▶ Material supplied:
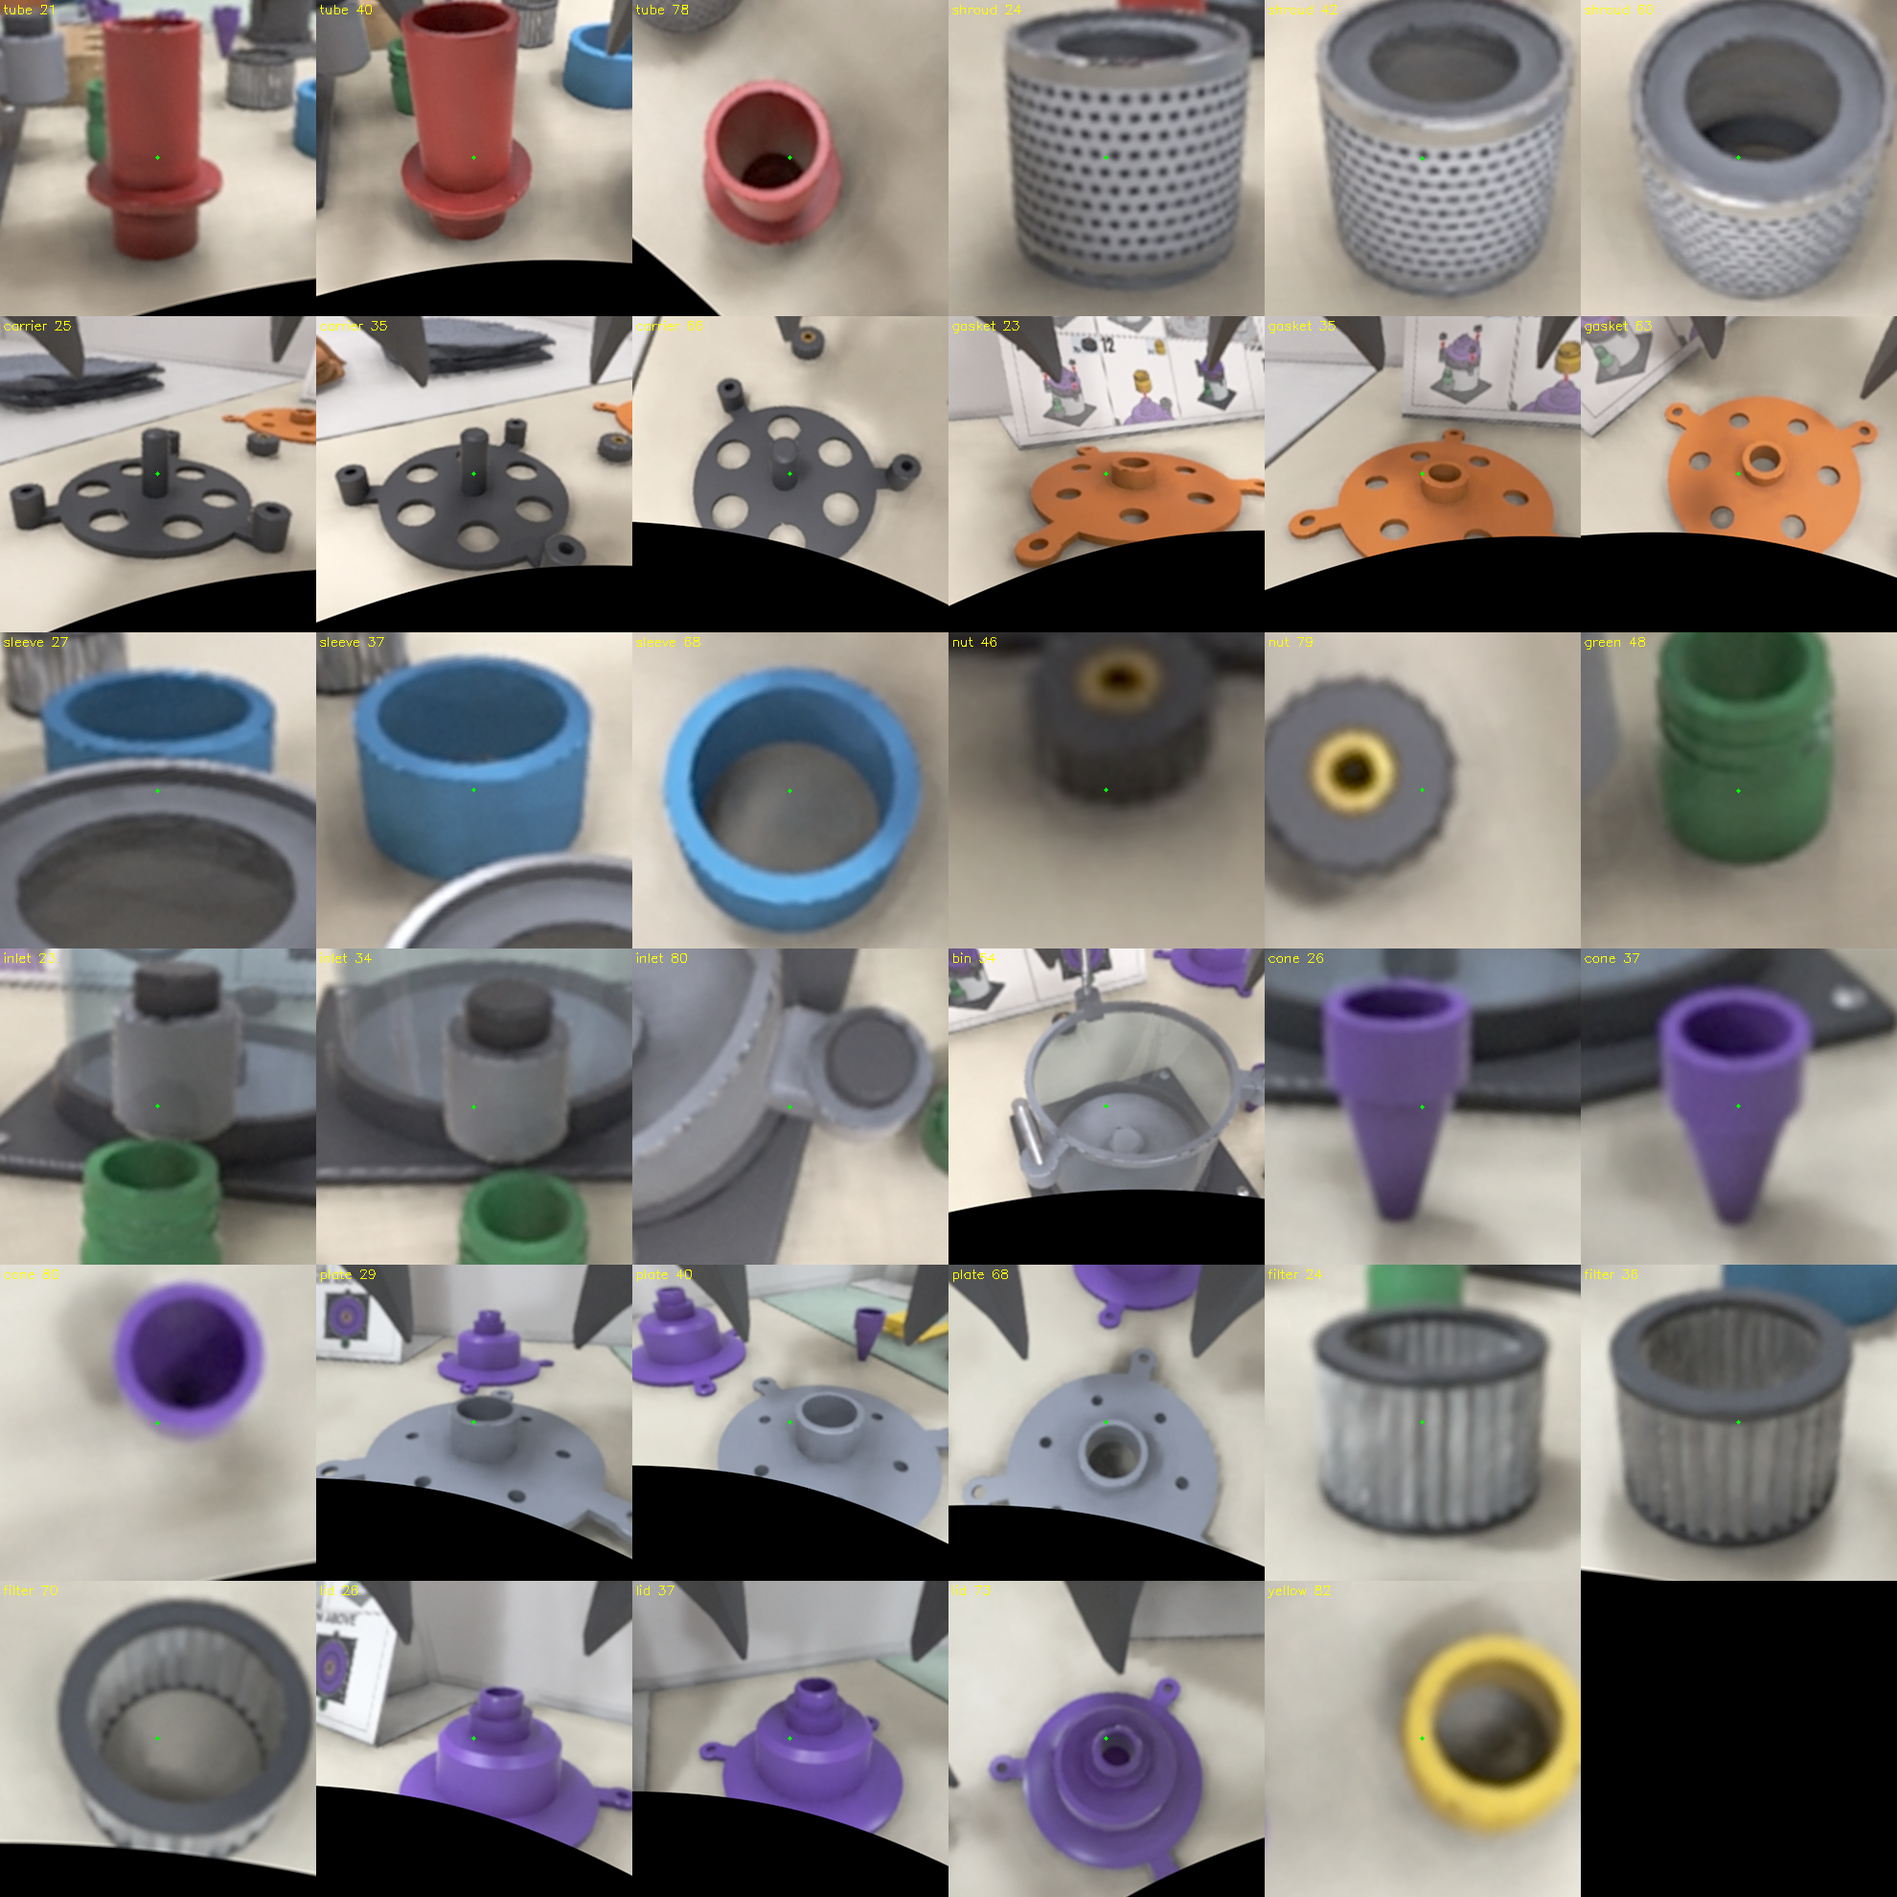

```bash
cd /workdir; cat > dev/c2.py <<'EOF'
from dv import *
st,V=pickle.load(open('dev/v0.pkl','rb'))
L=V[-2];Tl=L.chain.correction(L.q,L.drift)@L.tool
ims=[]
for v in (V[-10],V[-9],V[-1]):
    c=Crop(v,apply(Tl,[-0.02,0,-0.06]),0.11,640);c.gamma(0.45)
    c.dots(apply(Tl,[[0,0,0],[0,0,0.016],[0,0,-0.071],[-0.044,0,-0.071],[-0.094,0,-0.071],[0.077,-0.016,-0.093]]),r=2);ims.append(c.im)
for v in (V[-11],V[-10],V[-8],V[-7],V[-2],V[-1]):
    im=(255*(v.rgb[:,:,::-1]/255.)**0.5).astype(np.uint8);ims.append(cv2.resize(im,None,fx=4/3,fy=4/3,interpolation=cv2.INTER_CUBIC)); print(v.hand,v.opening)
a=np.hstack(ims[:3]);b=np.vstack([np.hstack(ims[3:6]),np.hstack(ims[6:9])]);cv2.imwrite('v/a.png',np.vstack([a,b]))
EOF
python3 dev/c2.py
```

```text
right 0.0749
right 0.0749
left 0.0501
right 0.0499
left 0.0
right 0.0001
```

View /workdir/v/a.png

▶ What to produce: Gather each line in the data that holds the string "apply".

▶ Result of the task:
    c=Crop(v,apply(Tl,[-0.02,0,-0.06]),0.11,640);c.gamma(0.45)
    c.dots(apply(Tl,[[0,0,0],[0,0,0.016],[0,0,-0.071],[-0.044,0,-0.071],[-0.094,0,-0.071],[0.077,-0.016,-0.093]]),r=2);ims.append(c.im)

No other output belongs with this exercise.